SLEMAN, POPULI.ID – Ketua Pusat Studi Manajemen Bencana (PSMB) UPN Veteran Yogyakarta Eko Teguh Paripurno menyoroti aktivitas pertambangan yang dilakukan oleh sejumlah penambang di Kali Progo.
Ia menilai penggunaan alat bantu sedot untuk pertambangan di wilayah sungai secara terus menerus beresiko menciptakan longsor akibat pendalaman endapan.
“Saya nggak tahu speknya alat sedot, tapi dengan alat sedot itu intensitas pengambilan lebih banyak dan tidak terkontrol jumlahnya,” kata Eko saat dihubungi, Kamis (22/10/2025).
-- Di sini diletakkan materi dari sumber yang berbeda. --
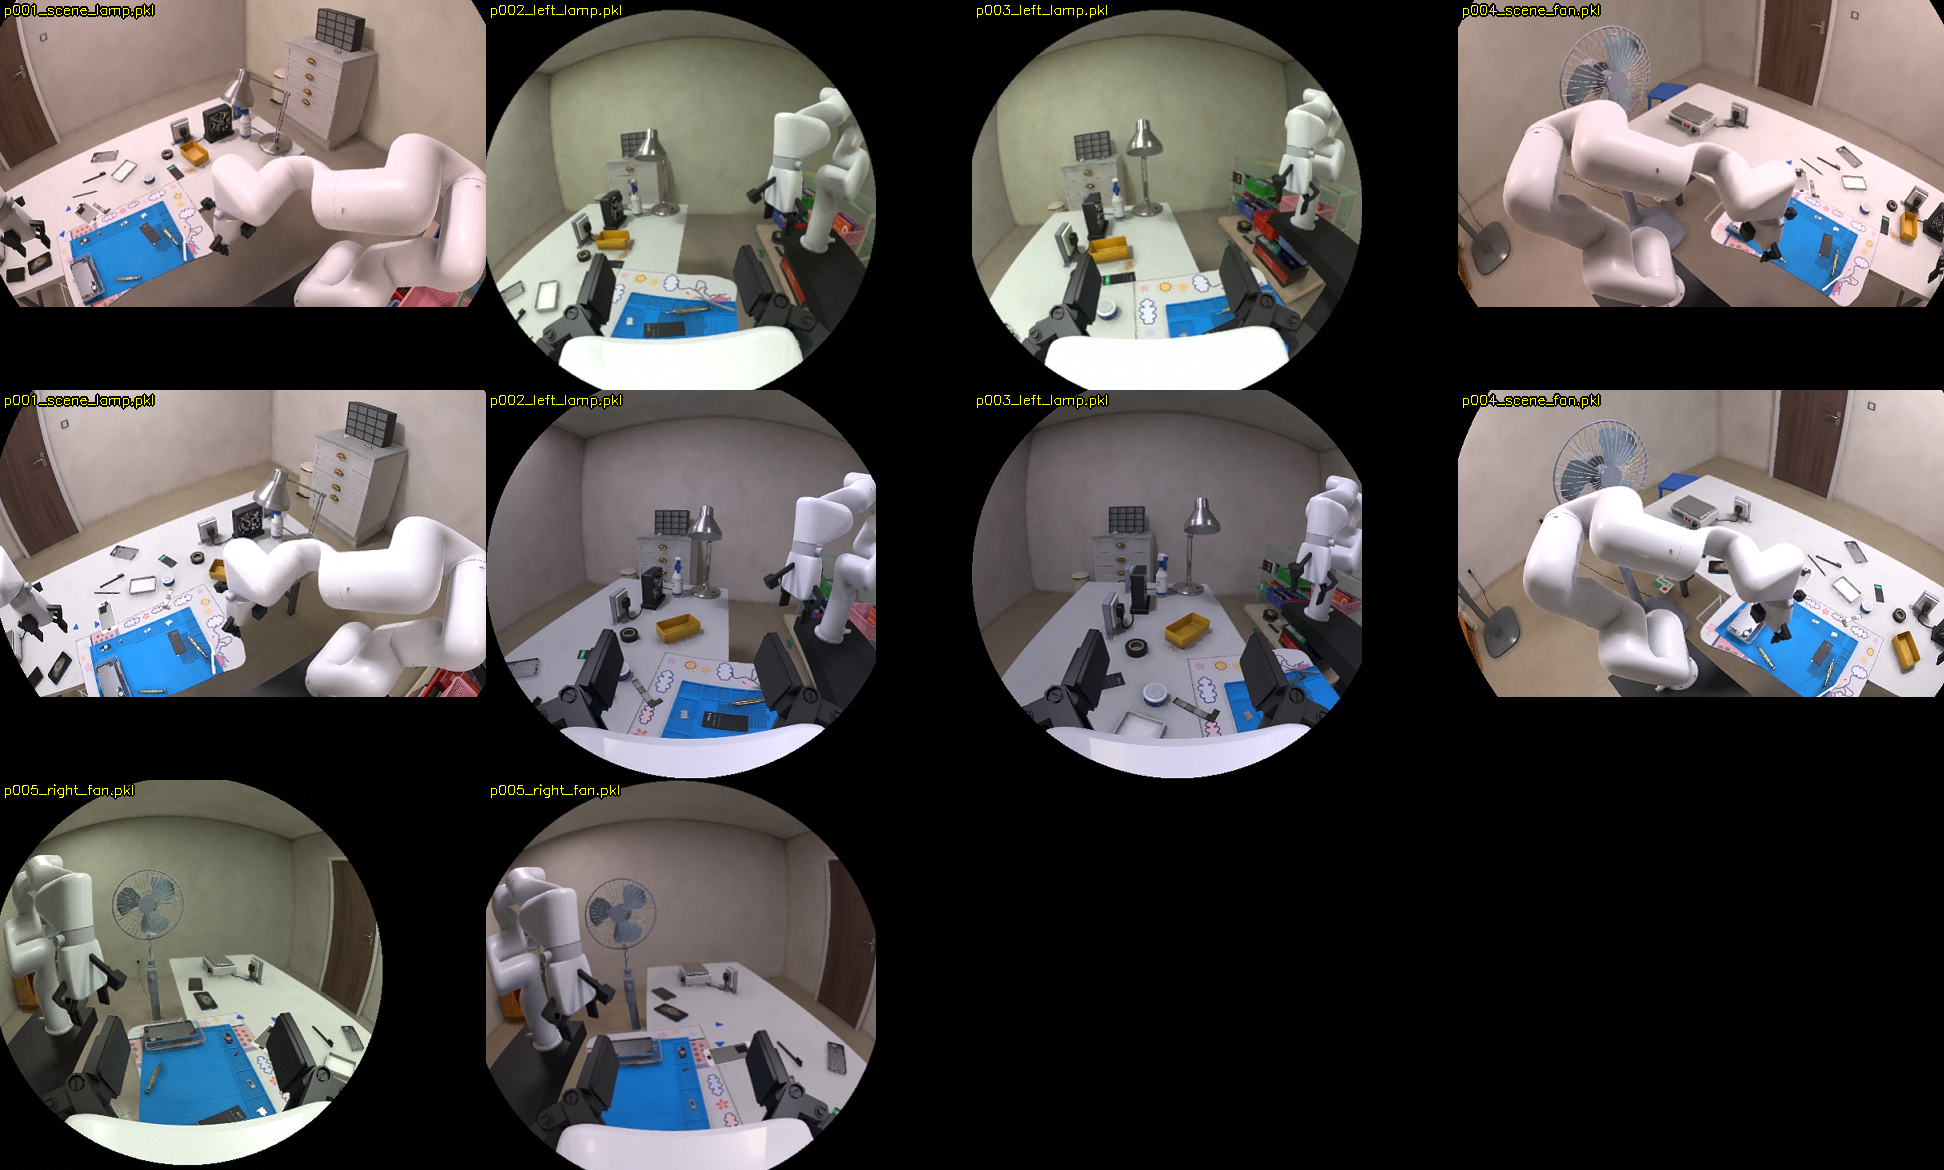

Selain itu, jika dilakukan secara berlebihan, maka aktivitas tersebut akan merusak sempadan sungai yang membuat jebolnya jembatan, pergerakan tanah, serta permukaan air yang turun.
“Dengan demikian, sungai akan semakin dalam dan tebingnya tidak stabil. Kalau sungai semakin dalam maka di jembatan akan menggantung dan patah, seperti di jembatan di Sungai Progo itu jembatanya rusak, bikin jembatan baru,” imbuhnya.
Terkait dengan aktivitas pertambangan di Kali Progo ia mengaku tidak mengetahui hal tersebut. Kendati begitu, menurut regulasi, pertambangan disebutnya telah dilarang.
“(Pertambangan) menurut Peraturan Gubernur tidak boleh, kecuali pertambangan yang dibolehkan itu tambang rakyat. Tapi ketika dilakukan terus-menerus, itu sedimen berkurang dan semakin habis,” ujarnya.
Dirinya menilai, selama ini pihak terkait belum terlalu serius melakukan pengawasan pertambangan di wilayah Kali Progo. Terlebih sejumlah pihak banyak pihak yang mengklaim bahwa pertambanhan yang dilakukan atas nama rakyat.
“Yang menjadi masalah adalah ketika mengaku sebagai pertambangan rakyat, tapi ternyata bukan,” ujar Eko.
Lebih lanjut, ia menyarankan agar para penambang dapat menempatkan pertambangan sesuai dengan porsinya dan di tempat yang tidak berisiko menyebabkan perubahan kondisi lingkungan.
Hal tersebut bisa dilakukan disebutnya tanpa menggunakan alat bantu, atau dilakukan secara manual.
“Itu pendekatan lebih seperti itu ngambil sebatas endapan kosong di pulau kecil, seperti itu. Kaya pendekatan orang petani yang dipanen, jangan lebih,” ujarnya.
Sebelumnya diberitakan sejumlah pekerja tambang dari Paguyuban Penambang Progo Sejahtera (PPPS) mendatangi Balai Besar Wilayah Sungai Serayu Opak (BBWSSO) pada Rabu (15/10/2025).
Korlap PPPS Umar menyampaikan para pekerja tambang merasa resah karena selama kurang lebih 7 bulan mereka tidak bisa bekerja.
Berdasarkan Rekomendasi Teknis (rekomtek) terakhir dari BBWSSO yang sebelumnya diberikan untuk Alat Bantu Kerja dengan memanfaatkan pompa sedot untuk pertambangan diganti menggunakan cangkul.
“Rekomtek dulu tahun 2015 itu keluar, setelah mati mau diganti dengan pacul atau alat bantu sederhana. Kalau kami nambang pakai pacul ga bisa gali dalam, harus pakai sedotan,” katanya.
Pihaknya berharap agar rekomtek sebelumnya dapat dilanjutkan agar para pekerja tambang dapat bisa kembali bekerja dan mendapatkan penghasilan.
Dalam orasinya Ketua PPPS Agung Mulyono menyampaikan terpaksa melakukan pelanggaran dalam pertambangan karena lamanya proses perizinan.
“Kami tidak ingin menjadi pencuri tambang,namun karena lamanya proses (perizinan pertambangan) selama 5 bulan, anak kami mau makan apa,? tolong BBWSSO mempercepat proses Rekomtek, jangan lama-lama,” katanya.
Ia menyampaikan bahwa pihaknya berpegang teguh pada apa yang disampaikan Presiden Prabowo yang menyebut proses pertambangan dipermudah. “Tapi sampai bawah, kenapa semakin sulit,” katanya.